Started in 2014, the Edinburgh Festival Fringe’s modest but diverse Taiwan Season has often provided some of the most exciting and interesting productions of the festival. This year it doesn’t disappoint, presenting five carefully curated works at both Dance Base and Summerhall.
The Season begins its Dance Base programme today with a performance of Kuo-Shin Chuang Pangcah Dance Theatre’s 038. This clearly meticulously researched work is based on the music and dance of the Amis people (part of the indigenous population of Taiwan), and explores notions of belonging, identity and home.
Dressed in unpretentious grey smocks, the dancers use the soft sound of their bare feet hitting the floor to accentuate their movements. Much of the dance is synchronous—common—but splinters off into individual shapes and fervours, only to return to its unison once again. The dancer’s collective identities seem bound up in what feels like a need to dance together: despite their individuality, they cannot help but keep coming back to their roots.

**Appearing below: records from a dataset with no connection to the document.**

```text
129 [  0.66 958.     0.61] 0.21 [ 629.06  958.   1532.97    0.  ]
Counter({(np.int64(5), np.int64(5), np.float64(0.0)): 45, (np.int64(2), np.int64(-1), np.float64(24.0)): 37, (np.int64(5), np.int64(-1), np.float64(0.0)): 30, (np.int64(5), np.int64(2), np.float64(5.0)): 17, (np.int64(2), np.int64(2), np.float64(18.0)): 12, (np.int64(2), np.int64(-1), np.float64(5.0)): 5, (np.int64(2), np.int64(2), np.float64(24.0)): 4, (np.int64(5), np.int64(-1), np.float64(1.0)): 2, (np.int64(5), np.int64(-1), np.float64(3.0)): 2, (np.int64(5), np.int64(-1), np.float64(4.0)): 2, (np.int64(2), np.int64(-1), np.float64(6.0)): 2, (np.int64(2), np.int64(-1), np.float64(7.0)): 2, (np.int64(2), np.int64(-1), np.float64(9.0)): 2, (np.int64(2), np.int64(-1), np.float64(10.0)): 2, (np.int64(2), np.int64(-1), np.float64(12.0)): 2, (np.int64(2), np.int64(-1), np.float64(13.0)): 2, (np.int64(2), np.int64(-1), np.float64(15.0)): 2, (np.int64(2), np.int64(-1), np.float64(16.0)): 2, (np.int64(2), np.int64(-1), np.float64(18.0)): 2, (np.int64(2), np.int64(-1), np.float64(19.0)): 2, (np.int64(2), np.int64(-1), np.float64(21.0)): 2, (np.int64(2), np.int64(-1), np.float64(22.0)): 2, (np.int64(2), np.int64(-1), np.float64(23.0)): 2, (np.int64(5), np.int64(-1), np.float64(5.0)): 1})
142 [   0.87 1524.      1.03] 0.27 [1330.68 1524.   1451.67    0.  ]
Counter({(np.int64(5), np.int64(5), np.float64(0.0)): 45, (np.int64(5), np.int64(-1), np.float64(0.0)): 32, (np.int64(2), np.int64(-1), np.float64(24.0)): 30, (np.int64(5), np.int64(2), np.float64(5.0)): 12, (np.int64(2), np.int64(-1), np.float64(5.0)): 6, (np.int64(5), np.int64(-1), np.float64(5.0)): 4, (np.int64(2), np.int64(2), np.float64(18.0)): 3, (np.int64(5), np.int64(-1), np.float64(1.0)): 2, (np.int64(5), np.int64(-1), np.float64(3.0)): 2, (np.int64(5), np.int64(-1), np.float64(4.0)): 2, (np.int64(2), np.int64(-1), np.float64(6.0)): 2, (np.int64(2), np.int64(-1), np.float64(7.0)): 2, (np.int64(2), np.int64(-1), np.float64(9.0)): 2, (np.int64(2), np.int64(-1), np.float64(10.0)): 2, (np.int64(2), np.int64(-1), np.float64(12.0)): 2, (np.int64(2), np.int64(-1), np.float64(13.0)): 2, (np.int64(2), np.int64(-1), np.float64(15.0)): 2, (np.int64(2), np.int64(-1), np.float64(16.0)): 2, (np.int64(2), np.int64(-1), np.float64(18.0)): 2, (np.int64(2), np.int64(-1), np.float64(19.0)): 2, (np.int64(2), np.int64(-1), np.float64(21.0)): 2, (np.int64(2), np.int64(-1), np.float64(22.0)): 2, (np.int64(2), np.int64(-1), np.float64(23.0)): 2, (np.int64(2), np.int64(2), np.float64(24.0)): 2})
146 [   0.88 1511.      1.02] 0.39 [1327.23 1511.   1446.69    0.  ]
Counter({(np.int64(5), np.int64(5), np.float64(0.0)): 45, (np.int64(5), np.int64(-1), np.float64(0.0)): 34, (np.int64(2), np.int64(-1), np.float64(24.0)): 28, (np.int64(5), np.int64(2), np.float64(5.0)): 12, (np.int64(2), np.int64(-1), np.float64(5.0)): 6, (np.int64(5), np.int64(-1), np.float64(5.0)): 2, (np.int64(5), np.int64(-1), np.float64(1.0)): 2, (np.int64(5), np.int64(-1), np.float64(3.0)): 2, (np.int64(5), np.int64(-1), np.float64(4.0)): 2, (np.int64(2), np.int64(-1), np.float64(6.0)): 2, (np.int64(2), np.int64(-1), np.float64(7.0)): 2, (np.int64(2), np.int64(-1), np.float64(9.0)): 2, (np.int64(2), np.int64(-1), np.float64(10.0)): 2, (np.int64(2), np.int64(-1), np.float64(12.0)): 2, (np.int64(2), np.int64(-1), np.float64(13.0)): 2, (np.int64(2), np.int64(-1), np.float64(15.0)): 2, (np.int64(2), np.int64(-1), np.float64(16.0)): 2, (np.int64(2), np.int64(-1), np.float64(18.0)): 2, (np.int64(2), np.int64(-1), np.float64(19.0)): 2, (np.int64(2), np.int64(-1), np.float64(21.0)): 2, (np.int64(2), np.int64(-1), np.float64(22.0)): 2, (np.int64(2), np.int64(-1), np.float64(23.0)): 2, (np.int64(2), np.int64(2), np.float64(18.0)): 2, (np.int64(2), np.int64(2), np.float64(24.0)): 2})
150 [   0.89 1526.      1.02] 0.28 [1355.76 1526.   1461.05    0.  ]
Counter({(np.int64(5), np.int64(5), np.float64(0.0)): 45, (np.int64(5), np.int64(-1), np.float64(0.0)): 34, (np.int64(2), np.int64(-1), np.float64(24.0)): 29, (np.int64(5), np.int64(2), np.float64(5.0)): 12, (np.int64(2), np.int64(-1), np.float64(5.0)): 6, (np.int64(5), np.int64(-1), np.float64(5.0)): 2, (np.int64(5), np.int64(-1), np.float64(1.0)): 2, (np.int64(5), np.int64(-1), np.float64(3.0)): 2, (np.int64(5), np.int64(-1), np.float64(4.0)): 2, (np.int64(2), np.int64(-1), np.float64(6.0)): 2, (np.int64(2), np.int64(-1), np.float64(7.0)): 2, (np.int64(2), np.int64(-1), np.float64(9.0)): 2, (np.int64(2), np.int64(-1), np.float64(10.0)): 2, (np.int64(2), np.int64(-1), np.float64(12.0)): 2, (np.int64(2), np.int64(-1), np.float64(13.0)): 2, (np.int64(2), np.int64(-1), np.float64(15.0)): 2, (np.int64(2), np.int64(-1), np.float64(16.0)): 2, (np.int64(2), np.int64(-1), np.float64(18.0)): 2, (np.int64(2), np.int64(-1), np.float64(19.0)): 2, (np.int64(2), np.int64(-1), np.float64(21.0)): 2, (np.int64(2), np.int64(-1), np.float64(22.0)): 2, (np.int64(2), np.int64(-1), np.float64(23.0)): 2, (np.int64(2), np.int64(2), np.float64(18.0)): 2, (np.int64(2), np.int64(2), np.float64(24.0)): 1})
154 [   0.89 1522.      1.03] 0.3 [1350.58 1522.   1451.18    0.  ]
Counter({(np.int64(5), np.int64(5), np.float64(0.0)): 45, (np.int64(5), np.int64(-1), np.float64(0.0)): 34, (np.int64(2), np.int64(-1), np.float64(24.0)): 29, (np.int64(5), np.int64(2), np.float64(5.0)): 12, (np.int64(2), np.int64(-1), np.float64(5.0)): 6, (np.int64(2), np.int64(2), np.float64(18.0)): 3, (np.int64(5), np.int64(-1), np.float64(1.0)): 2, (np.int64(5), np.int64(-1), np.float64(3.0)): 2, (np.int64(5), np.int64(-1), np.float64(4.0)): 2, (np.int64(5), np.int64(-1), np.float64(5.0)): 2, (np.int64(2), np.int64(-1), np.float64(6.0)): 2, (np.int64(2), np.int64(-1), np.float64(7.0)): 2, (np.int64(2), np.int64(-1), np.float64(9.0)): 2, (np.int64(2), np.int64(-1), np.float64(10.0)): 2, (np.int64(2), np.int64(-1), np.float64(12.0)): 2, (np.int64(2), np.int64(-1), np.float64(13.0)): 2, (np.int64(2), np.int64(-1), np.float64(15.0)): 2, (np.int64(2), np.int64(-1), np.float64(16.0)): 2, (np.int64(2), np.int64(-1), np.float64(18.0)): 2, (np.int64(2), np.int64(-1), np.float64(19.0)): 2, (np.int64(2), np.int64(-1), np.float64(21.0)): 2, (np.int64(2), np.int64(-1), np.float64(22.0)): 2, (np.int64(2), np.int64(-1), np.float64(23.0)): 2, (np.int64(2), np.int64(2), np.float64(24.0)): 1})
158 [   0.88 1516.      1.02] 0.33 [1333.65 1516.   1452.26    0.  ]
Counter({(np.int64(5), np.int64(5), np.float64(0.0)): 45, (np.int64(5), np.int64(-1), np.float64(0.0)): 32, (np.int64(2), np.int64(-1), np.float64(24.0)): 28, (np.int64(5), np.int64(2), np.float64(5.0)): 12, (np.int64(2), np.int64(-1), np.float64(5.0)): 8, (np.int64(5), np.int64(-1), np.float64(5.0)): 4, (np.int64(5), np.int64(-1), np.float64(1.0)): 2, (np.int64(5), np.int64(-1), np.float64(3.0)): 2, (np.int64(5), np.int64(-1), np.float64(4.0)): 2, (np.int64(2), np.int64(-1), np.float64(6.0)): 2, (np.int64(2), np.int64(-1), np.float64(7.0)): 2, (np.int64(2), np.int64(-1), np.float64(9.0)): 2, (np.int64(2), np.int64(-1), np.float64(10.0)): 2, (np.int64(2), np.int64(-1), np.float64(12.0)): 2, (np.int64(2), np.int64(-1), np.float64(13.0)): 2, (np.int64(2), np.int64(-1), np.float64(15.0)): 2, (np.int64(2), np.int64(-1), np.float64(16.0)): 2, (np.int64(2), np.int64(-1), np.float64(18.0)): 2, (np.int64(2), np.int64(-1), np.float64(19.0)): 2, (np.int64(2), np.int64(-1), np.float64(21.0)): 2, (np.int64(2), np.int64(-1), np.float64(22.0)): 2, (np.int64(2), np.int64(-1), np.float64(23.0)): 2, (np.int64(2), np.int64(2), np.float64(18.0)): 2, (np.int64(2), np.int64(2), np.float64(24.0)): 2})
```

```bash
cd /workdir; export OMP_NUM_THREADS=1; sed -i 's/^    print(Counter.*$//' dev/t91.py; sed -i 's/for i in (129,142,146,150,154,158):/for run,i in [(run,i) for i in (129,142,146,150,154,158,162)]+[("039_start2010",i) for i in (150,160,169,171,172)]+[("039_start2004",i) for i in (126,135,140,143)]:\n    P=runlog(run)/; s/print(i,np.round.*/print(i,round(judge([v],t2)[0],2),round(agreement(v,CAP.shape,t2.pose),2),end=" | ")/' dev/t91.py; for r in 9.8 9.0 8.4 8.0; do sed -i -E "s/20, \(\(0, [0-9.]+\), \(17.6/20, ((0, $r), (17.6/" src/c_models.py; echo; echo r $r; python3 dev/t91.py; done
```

What perhaps stands out most, in what turns out to be an incredible piece of work, is the sheer focus of the nine dancers, their impeccable movements and their amazing energy. Their connection to the dance and to each other creates an extraordinary sense of unity that is rare to see.
It is perhaps this unity—this tangible sense of closeness between the dancers—that makes the ending so moving: there is a real release of emotion there that can only come from experiences that are shared and understood collectively.
Coupled with excellent sound and lighting design, and a well-judged use of projection, this is an inspiring work that all lovers of contemporary dance really must see, ideally more than once!